I due avevano fatto razzia di circa 800 carte di identità in bianco e di una cospicua somma di denaro contante, quasi 10.000 euro, frutto del loro ‘tour’ criminale compiuto nel corso del 2019, in particolare nei mesi di luglio e agosto, presso diversi edifici comunali del Cilento, nello specifico i municipi di Omignano, Ceraso, Castelnuovo Cilento ed Ascea. A destare particolare allarme il fatto che i furti fossero stati commessi proprio all’interno di uffici pubblici e su cose destinate a pubblico servizio, per di più in piccole comunità, rimaste molto scosse dal reiterarsi degli episodi criminosi.

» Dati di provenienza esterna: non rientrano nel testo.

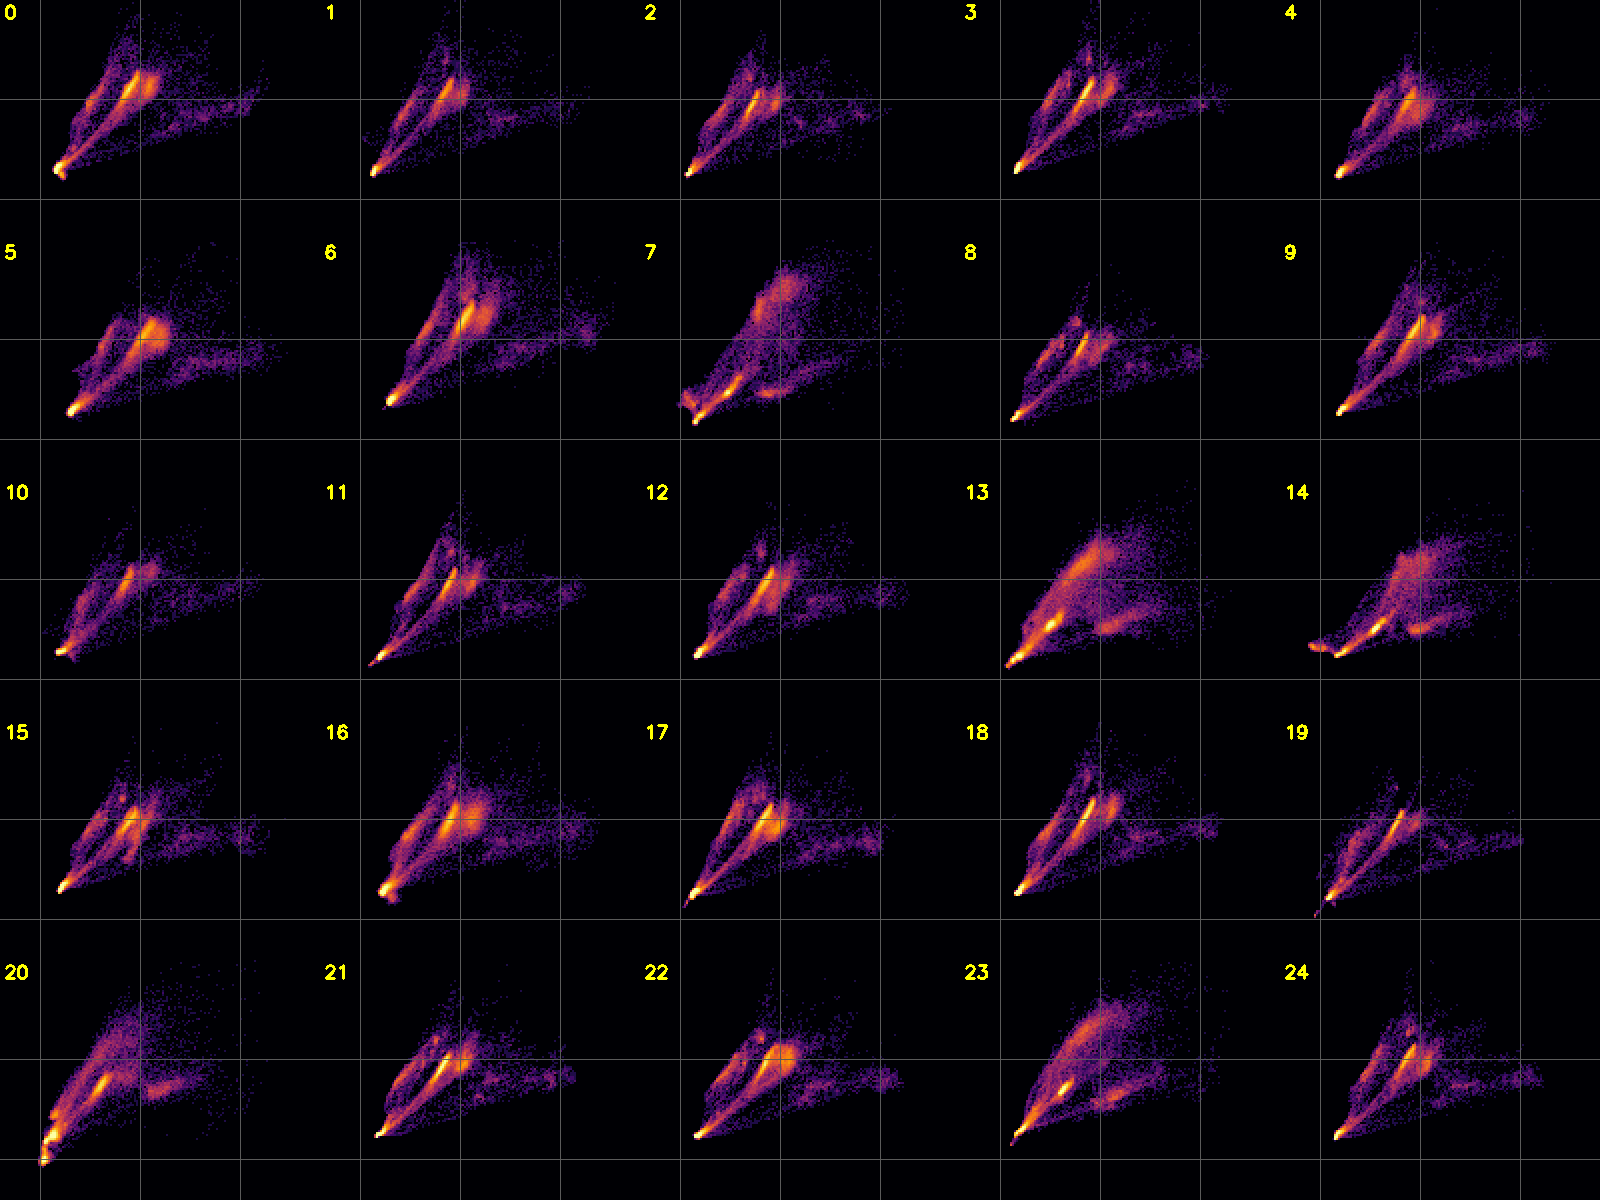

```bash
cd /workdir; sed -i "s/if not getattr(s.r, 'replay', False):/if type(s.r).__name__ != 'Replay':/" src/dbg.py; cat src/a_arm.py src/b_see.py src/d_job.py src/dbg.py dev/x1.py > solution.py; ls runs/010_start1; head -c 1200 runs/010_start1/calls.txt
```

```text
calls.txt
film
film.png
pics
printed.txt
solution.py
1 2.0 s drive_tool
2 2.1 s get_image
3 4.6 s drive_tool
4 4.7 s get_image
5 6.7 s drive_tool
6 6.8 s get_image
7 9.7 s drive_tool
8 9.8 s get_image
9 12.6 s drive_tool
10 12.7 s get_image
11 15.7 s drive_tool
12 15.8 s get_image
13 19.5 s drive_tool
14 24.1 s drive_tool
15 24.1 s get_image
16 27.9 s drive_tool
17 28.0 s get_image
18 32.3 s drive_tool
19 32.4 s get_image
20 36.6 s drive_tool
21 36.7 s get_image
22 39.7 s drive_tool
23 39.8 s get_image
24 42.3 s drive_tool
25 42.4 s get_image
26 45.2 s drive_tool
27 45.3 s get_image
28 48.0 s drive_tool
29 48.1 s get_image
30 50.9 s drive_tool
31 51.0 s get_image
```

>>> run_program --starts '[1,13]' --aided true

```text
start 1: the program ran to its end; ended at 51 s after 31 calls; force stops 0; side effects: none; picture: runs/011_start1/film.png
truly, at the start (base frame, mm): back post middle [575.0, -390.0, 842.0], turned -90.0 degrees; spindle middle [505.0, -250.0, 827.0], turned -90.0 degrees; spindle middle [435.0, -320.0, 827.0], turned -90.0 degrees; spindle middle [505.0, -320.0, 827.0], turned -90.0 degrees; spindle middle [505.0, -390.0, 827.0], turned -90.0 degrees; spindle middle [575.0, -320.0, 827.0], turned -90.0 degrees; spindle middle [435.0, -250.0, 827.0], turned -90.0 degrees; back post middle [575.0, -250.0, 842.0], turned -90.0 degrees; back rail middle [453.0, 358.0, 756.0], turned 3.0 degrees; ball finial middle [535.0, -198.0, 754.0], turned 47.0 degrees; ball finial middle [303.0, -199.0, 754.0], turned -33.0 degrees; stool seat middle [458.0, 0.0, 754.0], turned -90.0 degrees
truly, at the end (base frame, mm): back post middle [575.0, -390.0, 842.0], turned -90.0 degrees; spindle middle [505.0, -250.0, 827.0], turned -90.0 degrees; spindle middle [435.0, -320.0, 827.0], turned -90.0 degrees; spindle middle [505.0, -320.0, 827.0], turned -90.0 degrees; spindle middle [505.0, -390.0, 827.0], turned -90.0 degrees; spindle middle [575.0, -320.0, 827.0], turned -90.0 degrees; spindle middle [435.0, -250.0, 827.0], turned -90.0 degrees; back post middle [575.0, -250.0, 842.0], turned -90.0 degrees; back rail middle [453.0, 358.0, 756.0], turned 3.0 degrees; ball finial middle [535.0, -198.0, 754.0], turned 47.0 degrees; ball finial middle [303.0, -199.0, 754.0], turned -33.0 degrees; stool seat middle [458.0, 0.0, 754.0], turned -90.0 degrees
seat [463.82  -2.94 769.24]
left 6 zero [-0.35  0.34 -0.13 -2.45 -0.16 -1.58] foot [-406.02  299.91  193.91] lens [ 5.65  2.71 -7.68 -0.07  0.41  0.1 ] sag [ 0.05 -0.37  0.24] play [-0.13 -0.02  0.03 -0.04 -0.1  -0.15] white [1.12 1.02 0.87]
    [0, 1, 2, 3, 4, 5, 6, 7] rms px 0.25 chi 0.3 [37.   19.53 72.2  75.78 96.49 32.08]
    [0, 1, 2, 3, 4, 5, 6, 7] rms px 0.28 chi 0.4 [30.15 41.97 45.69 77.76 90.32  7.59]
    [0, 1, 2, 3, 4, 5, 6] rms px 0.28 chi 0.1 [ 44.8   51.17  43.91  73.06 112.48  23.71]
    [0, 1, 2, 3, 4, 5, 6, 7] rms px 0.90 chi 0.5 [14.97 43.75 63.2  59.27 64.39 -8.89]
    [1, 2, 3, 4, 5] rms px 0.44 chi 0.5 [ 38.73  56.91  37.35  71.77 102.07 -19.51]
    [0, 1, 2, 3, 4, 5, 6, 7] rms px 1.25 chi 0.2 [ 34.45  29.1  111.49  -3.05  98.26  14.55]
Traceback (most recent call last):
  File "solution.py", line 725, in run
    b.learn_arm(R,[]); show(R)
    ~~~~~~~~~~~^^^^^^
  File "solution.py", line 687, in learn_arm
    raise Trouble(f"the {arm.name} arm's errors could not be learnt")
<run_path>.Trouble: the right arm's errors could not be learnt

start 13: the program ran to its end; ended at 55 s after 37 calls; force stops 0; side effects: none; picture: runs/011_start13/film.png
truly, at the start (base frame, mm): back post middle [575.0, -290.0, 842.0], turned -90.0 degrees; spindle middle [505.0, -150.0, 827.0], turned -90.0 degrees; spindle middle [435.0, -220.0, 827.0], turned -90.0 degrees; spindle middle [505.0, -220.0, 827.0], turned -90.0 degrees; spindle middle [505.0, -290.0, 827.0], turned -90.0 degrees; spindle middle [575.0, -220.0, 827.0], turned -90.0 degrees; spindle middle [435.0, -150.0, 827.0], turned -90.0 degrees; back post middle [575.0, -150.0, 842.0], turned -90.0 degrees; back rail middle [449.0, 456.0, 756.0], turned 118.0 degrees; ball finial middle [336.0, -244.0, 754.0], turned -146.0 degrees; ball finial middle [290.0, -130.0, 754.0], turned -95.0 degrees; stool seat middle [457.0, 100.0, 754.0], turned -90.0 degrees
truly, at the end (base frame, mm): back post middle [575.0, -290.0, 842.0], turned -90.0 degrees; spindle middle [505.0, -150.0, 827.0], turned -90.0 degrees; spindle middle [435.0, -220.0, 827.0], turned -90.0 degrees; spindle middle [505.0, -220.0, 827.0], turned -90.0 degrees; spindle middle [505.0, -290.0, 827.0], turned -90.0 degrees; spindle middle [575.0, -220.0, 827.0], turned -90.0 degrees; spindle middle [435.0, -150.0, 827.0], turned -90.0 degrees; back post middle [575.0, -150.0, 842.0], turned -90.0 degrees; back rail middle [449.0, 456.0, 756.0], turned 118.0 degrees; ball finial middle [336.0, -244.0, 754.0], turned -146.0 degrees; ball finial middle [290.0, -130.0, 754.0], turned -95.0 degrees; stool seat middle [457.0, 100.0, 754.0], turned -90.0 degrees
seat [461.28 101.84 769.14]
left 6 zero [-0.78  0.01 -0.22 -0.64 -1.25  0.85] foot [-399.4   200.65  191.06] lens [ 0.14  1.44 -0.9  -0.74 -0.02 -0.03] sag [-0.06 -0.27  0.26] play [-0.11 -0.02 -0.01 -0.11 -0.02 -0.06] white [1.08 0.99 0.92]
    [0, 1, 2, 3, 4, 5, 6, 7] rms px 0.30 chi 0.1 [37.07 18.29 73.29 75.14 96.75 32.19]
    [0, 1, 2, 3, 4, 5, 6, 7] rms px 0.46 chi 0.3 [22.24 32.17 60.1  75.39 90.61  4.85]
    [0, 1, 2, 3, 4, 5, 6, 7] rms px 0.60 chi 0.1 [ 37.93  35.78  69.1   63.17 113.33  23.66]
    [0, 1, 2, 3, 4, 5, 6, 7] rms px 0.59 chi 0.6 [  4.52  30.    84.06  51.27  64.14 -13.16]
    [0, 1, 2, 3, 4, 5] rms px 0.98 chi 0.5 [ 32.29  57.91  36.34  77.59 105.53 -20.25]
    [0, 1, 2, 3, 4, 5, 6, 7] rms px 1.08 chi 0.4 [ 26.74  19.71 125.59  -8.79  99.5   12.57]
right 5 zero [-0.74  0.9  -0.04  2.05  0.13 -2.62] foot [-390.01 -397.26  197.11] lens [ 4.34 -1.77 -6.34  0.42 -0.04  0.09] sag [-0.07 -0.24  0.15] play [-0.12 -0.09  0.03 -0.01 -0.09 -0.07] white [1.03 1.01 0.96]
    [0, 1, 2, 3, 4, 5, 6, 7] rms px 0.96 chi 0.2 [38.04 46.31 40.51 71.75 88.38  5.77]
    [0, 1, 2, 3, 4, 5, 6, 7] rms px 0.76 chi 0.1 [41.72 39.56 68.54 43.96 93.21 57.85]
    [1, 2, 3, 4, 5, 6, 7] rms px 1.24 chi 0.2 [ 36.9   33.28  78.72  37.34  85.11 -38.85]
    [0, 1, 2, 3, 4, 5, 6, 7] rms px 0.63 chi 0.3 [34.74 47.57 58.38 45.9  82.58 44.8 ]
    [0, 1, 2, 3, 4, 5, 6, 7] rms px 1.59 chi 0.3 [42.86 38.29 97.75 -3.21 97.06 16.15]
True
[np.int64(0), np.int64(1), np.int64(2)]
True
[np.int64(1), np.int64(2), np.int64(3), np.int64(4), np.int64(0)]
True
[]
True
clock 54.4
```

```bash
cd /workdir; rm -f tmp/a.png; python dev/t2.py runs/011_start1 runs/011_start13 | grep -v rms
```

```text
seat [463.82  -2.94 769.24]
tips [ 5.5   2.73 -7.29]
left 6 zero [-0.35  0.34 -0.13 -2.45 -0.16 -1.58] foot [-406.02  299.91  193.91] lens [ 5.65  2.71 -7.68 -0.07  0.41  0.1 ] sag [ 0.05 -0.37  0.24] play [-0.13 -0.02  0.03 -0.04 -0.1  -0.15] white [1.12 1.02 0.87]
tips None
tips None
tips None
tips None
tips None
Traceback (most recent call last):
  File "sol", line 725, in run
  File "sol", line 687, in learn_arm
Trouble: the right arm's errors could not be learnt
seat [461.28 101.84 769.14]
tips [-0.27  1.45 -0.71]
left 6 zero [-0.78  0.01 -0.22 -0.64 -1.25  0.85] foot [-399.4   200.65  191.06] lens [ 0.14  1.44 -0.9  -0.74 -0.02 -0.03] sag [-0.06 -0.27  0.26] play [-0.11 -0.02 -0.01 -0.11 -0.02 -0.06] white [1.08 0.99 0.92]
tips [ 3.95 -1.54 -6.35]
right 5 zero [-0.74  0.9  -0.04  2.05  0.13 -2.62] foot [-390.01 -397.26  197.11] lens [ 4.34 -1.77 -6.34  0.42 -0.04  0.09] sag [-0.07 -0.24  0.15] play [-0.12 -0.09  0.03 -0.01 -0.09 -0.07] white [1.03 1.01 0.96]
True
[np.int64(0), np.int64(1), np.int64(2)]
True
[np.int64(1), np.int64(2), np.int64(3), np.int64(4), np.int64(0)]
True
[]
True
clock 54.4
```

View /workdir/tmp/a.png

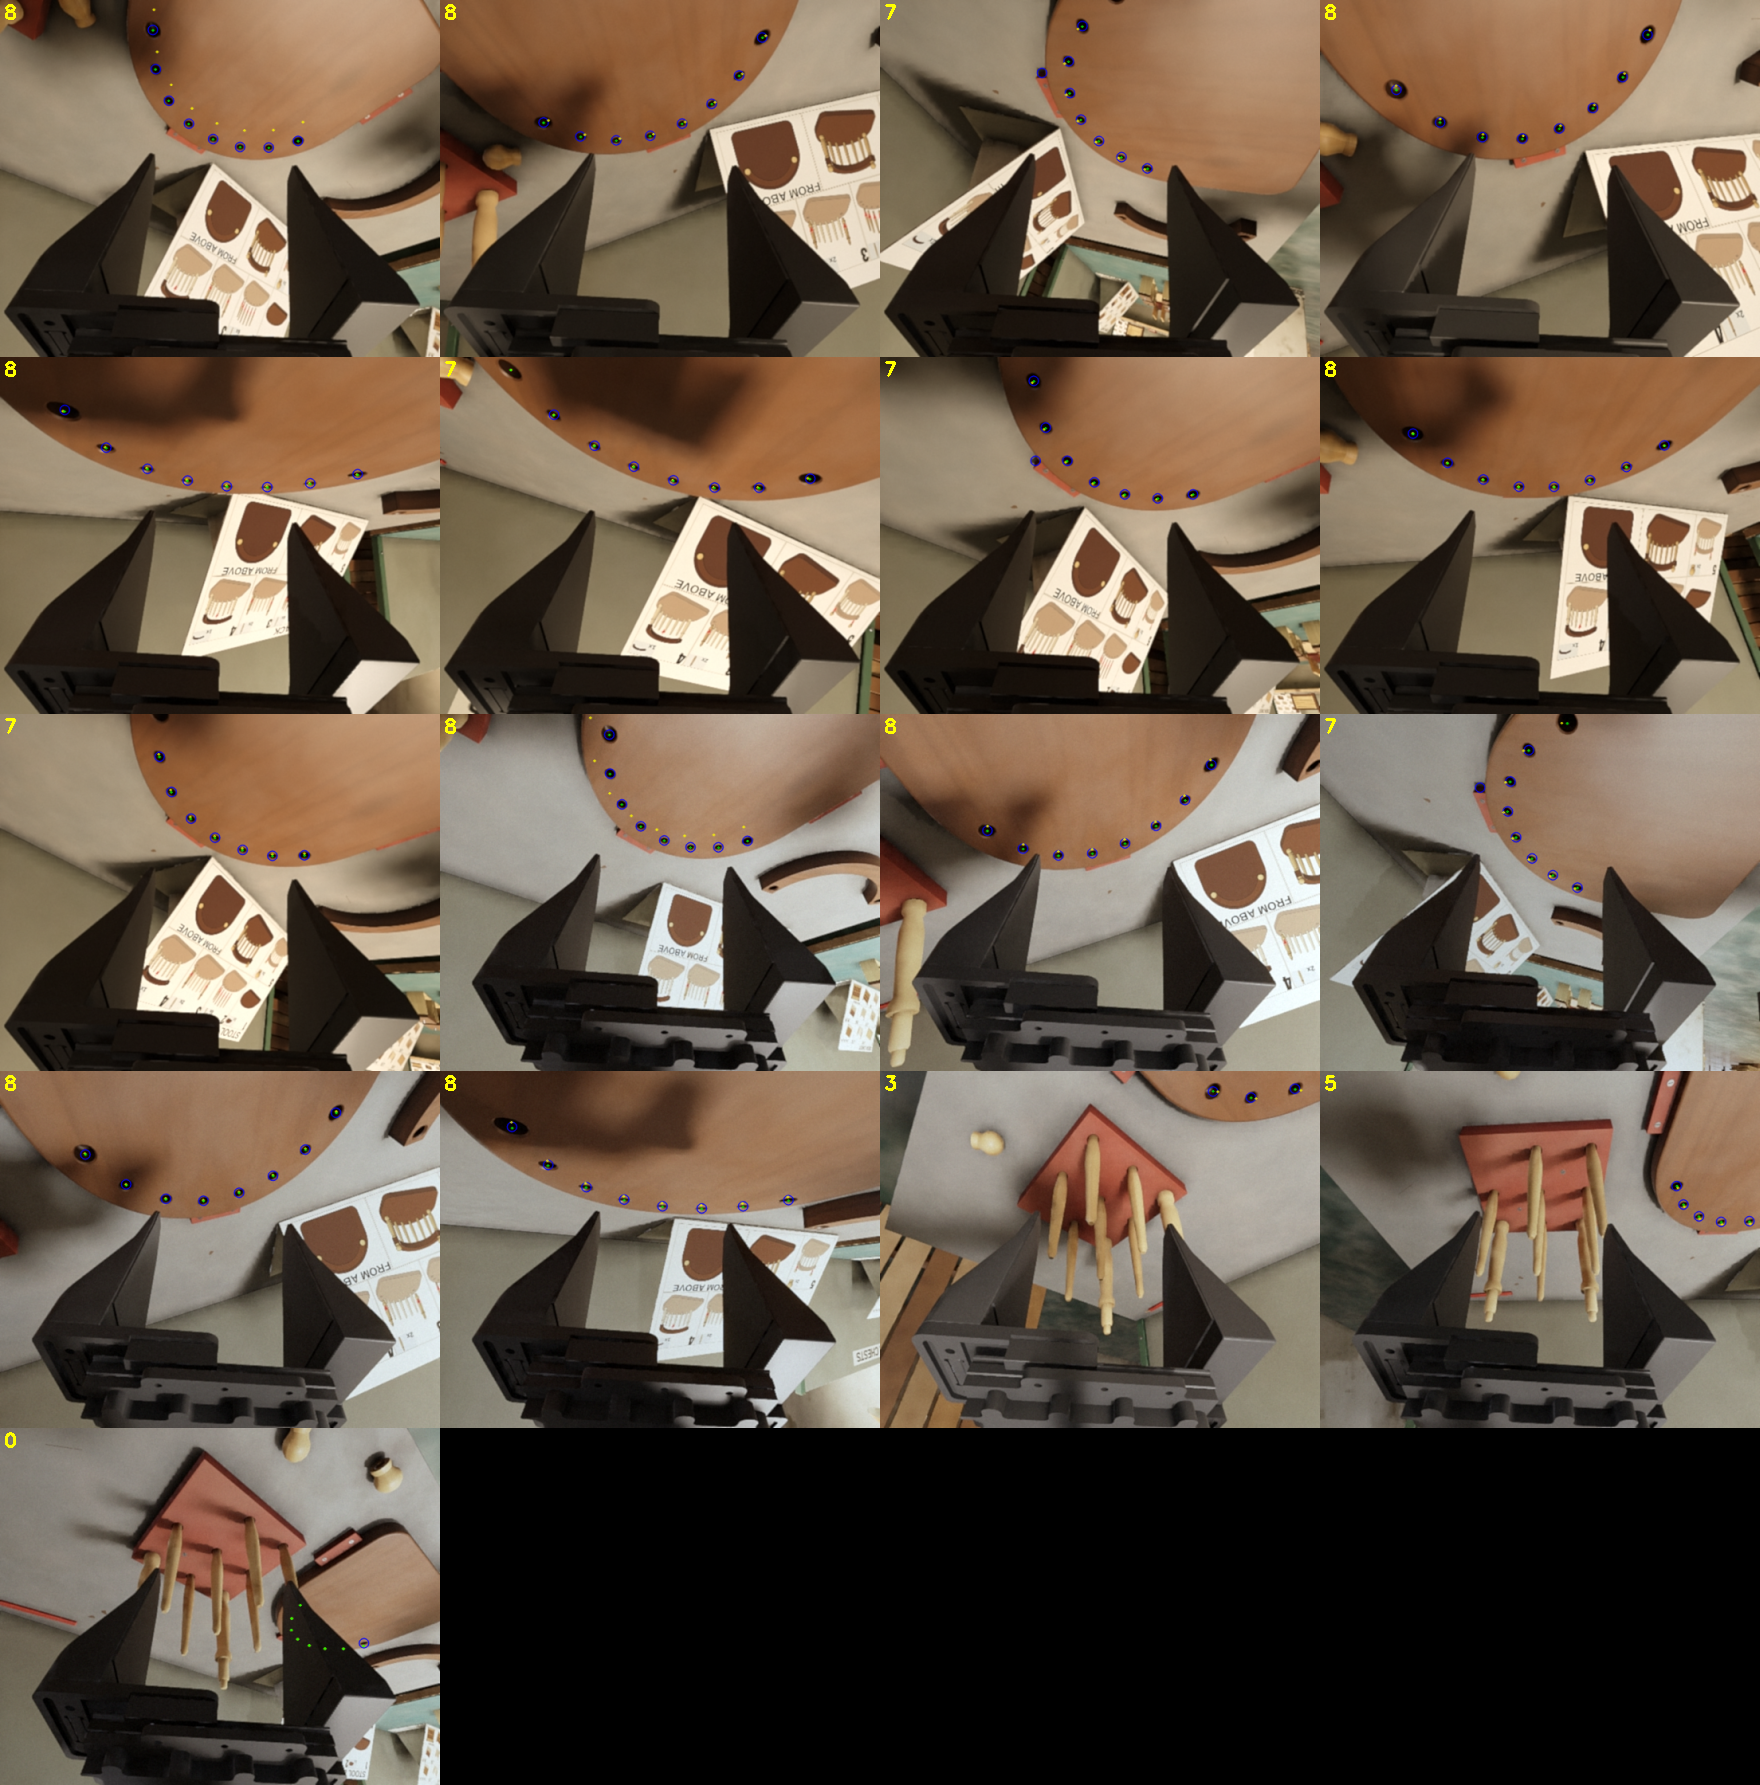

Disinvolti e spregiudicati al punto da andare e tornare più volte nel Cilento dalla località del Napoletano dove, al tempo della commissione dei furti, avevano la loro base, i due malviventi, sono stati incastrati dalle minuziose indagini svolte dai militari dell'Arma, sotto la direzione della Procura vallese, che hanno consentito di ricostruirne accuratamente tutta l'attività criminosa sino a giungere al risultato odierno a loro carico. I due soggetti sono stati catturati nelle prime ore del mattino dai militari e poi tradotti in carcere.